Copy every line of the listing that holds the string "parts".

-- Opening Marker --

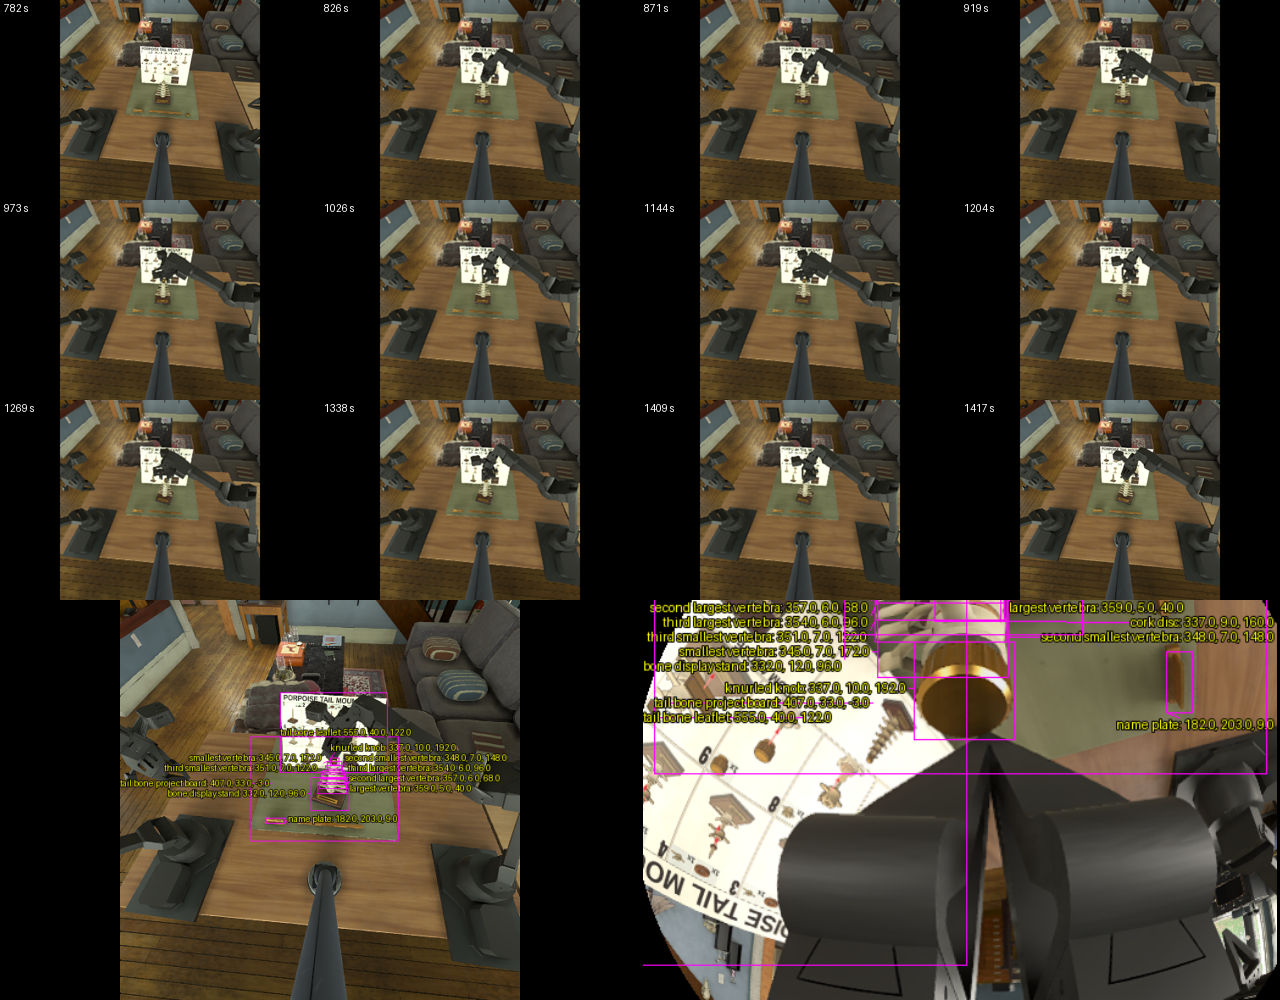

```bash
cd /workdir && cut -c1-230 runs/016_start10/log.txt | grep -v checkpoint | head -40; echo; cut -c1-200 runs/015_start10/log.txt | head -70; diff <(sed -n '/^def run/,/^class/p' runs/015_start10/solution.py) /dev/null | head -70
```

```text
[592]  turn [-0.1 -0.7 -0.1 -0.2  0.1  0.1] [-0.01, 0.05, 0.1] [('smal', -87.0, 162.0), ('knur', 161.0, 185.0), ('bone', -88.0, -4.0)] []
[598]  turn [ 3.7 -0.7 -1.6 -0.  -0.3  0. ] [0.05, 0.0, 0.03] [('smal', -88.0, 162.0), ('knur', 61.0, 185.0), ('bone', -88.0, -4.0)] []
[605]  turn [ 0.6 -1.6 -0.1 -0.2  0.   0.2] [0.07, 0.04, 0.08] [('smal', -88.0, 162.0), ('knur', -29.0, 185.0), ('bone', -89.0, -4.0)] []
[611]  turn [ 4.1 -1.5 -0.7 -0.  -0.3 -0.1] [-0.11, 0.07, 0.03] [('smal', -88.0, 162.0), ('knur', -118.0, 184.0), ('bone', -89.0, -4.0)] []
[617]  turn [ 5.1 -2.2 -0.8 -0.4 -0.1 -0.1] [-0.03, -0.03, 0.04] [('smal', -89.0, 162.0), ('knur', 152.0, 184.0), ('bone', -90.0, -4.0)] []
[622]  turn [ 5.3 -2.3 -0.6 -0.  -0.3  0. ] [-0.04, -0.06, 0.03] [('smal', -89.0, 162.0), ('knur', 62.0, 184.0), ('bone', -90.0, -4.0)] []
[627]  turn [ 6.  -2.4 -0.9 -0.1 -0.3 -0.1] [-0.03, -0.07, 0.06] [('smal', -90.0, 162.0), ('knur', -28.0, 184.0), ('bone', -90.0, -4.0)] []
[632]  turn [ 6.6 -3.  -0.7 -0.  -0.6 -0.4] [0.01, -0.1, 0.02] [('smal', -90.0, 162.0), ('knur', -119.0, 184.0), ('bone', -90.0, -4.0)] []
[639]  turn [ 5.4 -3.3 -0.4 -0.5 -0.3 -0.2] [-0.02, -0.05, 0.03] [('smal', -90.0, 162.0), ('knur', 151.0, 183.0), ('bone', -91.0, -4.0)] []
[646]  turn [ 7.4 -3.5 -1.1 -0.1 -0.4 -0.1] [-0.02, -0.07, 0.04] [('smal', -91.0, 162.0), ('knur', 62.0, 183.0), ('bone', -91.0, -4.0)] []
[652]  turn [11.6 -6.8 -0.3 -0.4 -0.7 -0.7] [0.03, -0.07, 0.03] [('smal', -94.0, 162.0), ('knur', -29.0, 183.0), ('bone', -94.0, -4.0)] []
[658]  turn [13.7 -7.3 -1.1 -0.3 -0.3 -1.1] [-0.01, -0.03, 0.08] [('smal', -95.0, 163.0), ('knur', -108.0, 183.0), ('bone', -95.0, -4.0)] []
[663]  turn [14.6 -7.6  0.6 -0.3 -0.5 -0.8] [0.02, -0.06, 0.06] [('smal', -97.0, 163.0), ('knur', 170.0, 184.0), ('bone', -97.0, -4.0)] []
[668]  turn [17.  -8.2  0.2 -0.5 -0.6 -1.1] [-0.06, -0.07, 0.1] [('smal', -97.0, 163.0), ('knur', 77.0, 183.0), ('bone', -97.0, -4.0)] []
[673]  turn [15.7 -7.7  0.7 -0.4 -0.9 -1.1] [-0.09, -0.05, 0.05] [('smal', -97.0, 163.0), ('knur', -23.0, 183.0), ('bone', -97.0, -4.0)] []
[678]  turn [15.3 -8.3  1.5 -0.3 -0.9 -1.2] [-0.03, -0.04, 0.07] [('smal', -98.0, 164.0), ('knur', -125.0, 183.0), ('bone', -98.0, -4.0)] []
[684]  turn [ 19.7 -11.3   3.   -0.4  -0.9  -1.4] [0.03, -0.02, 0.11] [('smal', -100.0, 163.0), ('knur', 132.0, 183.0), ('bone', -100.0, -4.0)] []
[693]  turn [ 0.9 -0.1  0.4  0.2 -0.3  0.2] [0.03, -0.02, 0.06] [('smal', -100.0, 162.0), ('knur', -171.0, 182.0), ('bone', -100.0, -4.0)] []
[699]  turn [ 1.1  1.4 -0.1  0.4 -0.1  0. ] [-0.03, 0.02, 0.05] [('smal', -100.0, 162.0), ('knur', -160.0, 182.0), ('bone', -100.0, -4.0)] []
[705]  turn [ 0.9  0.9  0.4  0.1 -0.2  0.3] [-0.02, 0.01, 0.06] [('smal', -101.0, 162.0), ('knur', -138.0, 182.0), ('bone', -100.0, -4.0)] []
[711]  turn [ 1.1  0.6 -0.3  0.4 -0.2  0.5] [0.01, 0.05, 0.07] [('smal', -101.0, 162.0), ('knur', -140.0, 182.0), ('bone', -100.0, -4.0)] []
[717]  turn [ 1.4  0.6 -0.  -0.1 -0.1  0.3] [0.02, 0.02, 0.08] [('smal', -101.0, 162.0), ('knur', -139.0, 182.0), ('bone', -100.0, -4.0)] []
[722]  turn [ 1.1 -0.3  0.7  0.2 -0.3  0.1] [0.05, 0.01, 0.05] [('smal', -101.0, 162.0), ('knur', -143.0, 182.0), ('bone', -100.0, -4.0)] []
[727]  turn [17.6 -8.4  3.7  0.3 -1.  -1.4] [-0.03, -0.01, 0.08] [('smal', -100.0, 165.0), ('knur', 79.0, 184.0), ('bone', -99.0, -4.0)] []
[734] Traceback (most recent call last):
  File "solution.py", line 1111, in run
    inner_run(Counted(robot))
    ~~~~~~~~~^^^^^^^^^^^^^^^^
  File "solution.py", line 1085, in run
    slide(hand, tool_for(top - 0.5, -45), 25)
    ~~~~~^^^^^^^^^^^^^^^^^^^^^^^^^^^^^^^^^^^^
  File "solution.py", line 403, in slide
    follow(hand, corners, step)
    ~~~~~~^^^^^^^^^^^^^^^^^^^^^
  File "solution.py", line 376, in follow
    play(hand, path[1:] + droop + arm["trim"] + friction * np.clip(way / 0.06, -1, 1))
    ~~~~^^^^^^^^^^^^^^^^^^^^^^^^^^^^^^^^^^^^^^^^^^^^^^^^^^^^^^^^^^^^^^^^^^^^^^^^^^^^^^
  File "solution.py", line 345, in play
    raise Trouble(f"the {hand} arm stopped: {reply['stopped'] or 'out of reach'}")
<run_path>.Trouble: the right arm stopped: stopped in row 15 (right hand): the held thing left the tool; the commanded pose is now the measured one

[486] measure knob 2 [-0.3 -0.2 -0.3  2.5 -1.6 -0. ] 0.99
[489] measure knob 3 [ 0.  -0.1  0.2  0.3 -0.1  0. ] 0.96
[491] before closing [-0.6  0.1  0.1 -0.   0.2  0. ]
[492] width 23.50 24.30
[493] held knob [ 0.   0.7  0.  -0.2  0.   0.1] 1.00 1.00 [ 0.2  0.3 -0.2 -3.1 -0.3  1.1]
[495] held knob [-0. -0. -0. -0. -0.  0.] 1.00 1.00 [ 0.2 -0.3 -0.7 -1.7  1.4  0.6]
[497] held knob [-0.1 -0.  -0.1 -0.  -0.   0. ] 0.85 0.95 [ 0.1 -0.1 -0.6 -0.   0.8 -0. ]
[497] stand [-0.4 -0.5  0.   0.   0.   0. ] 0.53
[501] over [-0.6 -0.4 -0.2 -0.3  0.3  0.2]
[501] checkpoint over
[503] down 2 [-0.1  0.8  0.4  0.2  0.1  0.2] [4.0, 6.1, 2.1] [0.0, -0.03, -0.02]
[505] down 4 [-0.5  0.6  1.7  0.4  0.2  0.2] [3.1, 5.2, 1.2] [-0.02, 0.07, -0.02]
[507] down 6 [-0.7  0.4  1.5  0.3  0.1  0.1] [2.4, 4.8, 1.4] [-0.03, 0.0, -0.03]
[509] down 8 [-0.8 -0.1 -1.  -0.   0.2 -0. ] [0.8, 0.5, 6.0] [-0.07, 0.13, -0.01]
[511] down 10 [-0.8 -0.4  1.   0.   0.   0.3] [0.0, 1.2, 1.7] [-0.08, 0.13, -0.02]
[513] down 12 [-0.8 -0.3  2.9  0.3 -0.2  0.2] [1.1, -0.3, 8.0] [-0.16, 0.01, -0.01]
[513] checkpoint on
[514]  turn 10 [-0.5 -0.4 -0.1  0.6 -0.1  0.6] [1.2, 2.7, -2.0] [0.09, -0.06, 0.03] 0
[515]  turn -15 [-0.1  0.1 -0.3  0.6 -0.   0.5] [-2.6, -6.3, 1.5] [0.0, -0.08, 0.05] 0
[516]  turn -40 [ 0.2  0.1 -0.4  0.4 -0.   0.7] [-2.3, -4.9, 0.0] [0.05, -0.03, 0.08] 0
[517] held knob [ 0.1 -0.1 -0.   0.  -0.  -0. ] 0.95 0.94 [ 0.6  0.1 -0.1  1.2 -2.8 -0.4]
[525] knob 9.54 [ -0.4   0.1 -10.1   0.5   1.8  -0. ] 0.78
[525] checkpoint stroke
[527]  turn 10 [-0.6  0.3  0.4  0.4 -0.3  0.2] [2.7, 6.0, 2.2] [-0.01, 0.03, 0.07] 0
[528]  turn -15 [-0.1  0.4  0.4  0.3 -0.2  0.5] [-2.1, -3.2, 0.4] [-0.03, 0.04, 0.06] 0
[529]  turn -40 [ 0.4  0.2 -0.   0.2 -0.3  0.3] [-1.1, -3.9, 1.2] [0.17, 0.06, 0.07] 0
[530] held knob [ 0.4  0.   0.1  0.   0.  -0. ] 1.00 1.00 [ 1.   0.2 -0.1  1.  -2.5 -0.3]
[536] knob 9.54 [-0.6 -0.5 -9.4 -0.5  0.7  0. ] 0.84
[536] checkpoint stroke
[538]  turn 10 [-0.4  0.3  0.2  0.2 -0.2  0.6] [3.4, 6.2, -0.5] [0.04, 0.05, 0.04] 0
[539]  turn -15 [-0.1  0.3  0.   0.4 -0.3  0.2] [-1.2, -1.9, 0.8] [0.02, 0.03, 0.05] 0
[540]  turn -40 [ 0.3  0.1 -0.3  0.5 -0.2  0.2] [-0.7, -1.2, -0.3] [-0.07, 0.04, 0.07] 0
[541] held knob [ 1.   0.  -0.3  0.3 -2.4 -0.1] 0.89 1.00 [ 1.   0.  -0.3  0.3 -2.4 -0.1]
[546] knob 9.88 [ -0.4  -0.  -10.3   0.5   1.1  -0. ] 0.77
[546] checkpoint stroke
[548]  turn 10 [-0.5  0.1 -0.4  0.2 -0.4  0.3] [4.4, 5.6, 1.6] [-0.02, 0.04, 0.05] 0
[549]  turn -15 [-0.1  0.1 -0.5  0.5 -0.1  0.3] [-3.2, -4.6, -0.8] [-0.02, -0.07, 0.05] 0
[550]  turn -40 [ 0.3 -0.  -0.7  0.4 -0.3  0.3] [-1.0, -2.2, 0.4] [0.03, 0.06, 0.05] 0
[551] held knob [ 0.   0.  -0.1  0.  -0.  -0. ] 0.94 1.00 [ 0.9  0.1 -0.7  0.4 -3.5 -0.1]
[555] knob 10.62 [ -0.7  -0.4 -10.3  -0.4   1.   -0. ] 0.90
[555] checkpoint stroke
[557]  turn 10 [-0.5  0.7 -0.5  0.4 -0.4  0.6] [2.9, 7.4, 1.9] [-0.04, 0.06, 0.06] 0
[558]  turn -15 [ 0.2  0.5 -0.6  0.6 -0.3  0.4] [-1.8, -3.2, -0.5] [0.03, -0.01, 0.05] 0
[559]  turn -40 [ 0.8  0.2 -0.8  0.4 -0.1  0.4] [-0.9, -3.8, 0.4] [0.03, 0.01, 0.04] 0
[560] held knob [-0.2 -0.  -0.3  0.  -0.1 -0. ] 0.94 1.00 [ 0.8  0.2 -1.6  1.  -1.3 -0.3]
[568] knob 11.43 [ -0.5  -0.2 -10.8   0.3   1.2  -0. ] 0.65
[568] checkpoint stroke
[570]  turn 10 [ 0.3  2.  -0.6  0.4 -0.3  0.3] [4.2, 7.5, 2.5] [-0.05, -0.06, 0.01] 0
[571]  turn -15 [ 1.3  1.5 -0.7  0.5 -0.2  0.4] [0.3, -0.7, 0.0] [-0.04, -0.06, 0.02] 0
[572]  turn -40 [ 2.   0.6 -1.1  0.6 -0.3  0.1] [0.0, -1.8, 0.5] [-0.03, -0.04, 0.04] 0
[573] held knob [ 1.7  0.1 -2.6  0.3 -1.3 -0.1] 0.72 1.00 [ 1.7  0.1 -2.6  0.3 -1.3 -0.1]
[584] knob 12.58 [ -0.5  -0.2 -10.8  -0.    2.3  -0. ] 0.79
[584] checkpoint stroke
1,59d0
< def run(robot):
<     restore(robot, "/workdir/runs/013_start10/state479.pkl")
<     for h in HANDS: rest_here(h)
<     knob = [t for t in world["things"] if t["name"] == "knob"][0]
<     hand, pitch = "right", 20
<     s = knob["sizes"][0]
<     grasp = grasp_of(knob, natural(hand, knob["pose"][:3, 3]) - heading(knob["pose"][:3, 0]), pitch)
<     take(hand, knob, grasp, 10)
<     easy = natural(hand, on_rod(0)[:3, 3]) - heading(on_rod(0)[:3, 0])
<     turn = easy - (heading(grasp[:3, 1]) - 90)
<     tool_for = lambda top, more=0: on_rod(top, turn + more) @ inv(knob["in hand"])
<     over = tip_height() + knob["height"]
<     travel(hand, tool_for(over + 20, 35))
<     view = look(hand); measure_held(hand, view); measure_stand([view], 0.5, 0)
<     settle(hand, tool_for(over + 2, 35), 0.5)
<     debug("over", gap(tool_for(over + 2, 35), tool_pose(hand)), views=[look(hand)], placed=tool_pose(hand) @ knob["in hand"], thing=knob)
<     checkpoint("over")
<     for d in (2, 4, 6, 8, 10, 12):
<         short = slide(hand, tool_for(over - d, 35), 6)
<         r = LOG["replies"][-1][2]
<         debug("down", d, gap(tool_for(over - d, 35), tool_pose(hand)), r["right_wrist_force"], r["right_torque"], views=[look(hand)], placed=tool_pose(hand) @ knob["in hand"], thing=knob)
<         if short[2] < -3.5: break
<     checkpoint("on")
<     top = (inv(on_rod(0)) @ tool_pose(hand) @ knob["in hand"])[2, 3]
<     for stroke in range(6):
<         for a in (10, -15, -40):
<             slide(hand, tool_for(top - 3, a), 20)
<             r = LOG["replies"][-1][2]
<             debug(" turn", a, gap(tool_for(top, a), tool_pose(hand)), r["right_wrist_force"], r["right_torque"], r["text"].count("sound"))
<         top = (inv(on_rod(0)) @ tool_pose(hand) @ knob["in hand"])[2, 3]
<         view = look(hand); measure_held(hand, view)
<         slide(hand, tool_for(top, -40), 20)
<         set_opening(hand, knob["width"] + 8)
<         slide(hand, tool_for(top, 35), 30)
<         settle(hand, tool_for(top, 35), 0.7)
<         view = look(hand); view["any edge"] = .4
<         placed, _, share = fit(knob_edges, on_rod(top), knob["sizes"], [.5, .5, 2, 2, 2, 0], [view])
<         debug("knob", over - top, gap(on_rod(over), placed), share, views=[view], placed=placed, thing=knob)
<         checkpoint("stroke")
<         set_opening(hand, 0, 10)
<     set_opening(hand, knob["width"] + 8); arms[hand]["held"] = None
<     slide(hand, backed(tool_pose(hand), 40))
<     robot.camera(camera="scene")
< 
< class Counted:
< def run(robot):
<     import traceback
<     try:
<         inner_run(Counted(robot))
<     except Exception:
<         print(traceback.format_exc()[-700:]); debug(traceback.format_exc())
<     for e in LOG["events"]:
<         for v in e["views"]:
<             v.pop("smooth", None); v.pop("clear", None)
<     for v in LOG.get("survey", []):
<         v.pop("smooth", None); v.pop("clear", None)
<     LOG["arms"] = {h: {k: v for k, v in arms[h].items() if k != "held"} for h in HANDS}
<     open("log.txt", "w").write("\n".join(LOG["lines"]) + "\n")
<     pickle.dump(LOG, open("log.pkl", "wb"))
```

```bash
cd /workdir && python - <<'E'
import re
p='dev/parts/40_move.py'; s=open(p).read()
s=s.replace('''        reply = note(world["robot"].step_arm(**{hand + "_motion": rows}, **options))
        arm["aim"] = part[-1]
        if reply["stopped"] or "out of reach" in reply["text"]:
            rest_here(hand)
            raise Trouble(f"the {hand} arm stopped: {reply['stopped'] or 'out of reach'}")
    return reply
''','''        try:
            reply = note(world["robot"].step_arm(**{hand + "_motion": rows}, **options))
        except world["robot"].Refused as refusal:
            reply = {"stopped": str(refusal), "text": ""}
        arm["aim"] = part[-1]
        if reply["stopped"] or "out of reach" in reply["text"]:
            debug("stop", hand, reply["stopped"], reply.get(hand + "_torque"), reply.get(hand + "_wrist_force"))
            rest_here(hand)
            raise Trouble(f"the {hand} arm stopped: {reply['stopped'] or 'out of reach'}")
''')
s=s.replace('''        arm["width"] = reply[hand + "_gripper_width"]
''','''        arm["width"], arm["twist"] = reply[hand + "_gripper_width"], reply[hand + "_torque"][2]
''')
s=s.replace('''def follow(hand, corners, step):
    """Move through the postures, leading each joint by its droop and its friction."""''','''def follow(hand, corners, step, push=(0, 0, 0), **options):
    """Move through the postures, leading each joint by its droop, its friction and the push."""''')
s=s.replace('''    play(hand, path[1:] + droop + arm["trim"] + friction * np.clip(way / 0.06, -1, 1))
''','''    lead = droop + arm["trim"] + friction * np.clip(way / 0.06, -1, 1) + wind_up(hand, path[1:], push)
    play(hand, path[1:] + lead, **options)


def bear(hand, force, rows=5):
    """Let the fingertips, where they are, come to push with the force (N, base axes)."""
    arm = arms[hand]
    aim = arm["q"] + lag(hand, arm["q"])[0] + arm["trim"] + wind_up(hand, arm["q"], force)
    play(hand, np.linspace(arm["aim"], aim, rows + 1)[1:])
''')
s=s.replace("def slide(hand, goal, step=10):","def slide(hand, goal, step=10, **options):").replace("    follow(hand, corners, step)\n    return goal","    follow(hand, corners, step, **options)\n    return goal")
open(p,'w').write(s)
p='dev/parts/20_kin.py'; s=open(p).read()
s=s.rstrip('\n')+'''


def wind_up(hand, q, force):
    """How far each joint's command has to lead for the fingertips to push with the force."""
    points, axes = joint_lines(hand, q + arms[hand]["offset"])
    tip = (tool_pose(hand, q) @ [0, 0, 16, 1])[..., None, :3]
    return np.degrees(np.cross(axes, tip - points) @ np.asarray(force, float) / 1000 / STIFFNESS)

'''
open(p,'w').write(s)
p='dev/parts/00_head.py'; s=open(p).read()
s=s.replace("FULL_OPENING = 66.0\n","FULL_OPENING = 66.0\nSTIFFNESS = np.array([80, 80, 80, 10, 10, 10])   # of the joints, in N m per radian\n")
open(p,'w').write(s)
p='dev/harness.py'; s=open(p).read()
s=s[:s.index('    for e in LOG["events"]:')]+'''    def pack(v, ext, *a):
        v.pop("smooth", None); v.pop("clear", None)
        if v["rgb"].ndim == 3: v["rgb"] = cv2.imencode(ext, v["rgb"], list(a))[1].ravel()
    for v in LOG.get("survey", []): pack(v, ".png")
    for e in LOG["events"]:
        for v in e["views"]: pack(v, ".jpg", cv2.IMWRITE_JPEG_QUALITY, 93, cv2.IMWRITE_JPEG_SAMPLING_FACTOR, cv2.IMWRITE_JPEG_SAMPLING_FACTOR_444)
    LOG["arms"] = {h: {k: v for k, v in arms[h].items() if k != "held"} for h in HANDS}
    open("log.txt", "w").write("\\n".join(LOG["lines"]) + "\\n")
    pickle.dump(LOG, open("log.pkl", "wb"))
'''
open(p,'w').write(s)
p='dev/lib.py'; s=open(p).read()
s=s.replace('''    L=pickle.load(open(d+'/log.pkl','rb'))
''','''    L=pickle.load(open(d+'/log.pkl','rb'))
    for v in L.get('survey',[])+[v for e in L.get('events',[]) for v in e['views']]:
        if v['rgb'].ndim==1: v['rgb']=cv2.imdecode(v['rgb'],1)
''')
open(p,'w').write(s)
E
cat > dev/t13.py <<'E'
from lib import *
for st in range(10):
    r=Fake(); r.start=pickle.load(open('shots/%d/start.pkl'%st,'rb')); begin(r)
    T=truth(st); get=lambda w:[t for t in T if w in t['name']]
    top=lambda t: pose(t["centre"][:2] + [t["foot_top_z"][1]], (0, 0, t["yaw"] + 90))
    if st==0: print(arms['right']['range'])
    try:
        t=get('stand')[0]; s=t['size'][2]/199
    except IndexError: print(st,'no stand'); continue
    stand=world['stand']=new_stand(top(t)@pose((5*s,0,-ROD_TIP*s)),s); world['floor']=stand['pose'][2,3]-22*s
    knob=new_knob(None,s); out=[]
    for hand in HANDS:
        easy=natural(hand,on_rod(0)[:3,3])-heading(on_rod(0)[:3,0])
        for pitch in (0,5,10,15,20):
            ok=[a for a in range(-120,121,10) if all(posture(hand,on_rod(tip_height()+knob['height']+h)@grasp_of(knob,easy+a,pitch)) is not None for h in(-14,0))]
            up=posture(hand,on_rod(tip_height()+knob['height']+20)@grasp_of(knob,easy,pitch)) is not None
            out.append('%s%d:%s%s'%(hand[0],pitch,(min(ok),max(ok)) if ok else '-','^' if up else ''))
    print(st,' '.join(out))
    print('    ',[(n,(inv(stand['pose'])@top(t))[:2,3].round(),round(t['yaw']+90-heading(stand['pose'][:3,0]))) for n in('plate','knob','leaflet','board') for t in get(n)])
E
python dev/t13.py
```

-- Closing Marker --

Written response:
p='dev/parts/40_move.py'; s=open(p).read()
p='dev/parts/20_kin.py'; s=open(p).read()
p='dev/parts/00_head.py'; s=open(p).read()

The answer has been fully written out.